How do we help a loved one who is engaging in destructive behavior and refusing assistance?
The painful truth is that we cannot always help another person. If we expect to be able to change someone else in order for us to feel better, we may be setting ourselves up for double failure.
We can help ourselves by understanding our own feelings of powerlessness and getting the support we need to manage our emotional response.
When we become less dependent upon another person’s behavior to feel that everything is OK, we will be calmer and better able to empathize with that person, who may feel powerless to change.
A person’s refusal to accept help does not mean that he is refusing to get better.
If a person refuses help, how can you say that he wants to get better?
Other factors may be at work. Imagine a young child who has just fallen. Terrified to look at his injury, he shouts that he does not need the doctor. Imagine a man addicted to drugs who rejects medicine, therapy and a rehab program because none of them helped in the past.
Many of us, when presented with risks in life, prefer the pain we know to the unknown suffering we imagine.
There are real fears behind refusals of help. The child may fear that the doctor will inflict more pain than he’s already enduring. The elderly woman may fear what is most unbearable for her — the loss of lifelong independence.
Many of us, when presented with risks in life, prefer the pain we know to the unknown suffering we imagine. Our Jewish tradition is rife with such stories. Consider the Israelites’ initial response to God’s having redeemed them from slavery in Egypt: They wanted to go back to Egypt, where at least they’d had food they enjoyed and knew what each day would bring, rather than have to depend upon God to provide manna while leading them toward an unknown land.
Current scientific research has shown that addictions produce biochemical pathways, making changing self-destructive habits extremely difficult physiologically as well as psychologically.
Our tradition teaches that change is possible. On the High Holy Days, we’re reminded how the Gates of Forgiveness remain forever open to those who truly wish to repent. Until the last moment, God is eager to welcome us no matter how many times we’ve failed.
We are told the world hangs in the balance.
Good and evil are represented as two sides of a balanced scale. As little as a feather’s worth of goodness can tip it toward redemption. This feather may not be the full achievement of change. Rather, a small effort toward goodness may sustain the world.
We shouldn’t expect success in changing the problematic behavior?
We may need to redefine what constitutes success. Rather than solving the problem, success may mean moving a person from utter despair to a semblance of hope.

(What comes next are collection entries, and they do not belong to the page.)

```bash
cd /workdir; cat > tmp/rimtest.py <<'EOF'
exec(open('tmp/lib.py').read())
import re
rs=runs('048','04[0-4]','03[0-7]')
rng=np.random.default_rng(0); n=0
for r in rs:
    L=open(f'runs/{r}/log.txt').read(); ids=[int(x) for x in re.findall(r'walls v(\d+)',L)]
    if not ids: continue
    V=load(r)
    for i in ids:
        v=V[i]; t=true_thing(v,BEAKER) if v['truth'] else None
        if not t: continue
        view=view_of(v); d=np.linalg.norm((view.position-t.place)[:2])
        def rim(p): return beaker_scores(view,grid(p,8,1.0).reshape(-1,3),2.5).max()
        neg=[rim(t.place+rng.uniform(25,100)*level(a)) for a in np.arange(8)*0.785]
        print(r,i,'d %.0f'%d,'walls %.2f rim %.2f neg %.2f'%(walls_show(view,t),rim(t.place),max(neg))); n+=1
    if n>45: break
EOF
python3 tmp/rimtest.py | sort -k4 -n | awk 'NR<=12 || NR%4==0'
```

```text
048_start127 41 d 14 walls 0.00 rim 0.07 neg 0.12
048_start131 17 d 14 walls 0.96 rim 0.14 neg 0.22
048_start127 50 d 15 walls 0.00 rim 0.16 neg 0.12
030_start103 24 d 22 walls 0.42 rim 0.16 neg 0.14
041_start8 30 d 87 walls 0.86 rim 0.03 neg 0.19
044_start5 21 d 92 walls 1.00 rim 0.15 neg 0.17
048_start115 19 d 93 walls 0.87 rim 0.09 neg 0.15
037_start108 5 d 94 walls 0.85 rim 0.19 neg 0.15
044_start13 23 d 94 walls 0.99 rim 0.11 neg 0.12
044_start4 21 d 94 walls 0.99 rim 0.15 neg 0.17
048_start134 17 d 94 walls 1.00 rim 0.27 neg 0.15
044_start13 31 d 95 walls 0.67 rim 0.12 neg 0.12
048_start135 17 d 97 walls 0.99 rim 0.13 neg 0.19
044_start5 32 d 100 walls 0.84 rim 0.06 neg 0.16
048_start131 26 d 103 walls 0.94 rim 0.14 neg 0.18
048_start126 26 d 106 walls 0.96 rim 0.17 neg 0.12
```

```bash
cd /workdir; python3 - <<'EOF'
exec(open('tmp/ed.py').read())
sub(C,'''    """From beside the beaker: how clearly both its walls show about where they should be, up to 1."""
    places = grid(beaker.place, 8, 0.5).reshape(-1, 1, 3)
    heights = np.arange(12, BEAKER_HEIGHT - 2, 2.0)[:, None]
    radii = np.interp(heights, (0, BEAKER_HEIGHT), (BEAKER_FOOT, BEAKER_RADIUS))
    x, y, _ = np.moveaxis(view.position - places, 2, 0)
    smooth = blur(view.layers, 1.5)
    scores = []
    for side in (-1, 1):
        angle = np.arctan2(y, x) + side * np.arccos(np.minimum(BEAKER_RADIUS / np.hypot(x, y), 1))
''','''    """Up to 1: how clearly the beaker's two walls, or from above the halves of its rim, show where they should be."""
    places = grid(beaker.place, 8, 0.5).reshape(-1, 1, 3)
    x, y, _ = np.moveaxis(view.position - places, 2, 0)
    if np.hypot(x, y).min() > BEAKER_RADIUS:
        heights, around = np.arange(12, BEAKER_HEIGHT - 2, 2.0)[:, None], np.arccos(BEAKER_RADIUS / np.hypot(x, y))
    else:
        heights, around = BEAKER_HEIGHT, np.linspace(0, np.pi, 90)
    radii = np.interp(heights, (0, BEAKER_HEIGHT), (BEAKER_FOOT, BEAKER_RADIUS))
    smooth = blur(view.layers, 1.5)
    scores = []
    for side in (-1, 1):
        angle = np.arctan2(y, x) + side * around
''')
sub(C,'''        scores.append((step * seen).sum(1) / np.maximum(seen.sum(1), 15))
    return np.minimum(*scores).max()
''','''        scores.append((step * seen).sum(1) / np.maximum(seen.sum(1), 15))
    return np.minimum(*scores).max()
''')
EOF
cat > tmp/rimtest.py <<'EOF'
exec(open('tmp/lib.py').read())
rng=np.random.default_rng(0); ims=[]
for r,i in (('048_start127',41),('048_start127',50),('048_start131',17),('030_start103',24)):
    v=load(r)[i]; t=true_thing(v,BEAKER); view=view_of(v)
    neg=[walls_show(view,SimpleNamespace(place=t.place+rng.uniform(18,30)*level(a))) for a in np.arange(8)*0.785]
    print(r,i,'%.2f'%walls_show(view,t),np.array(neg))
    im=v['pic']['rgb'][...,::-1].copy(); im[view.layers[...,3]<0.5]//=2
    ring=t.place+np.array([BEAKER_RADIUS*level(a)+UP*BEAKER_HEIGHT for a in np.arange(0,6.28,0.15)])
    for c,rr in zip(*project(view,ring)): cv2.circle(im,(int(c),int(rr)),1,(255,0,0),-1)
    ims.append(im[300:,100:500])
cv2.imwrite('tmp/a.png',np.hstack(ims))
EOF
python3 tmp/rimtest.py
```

Altering the outcome behavior — the problem — is often doomed unless a new way is found to alleviate the underlying pain.
Self-destructive behaviors serve as means of managing deeply troubling emotions.
Suppose a family member chances upon a young person who is cutting herself superficially with a razor in order to manage her pain. It’s a terribly distressing sight, and the entire family wants this behavior to stop immediately. “Don’t do that!” the family demands.
A better approach would be to encourage the suffering young person to understand her feelings and find other ways of managing them. The family might say to her, softly, “What are you feeling or thinking that is causing you to cut yourself? We don’t want you to suffer.”
In my experience, the majority of troubled people really do wish to feel better.
Most can be helped in finding less harmful ways of coping with emotional pain.
Rabbi Edythe Mencher is the Union for Reform Judaism’s caring community faculty member and a licensed clinical social worker.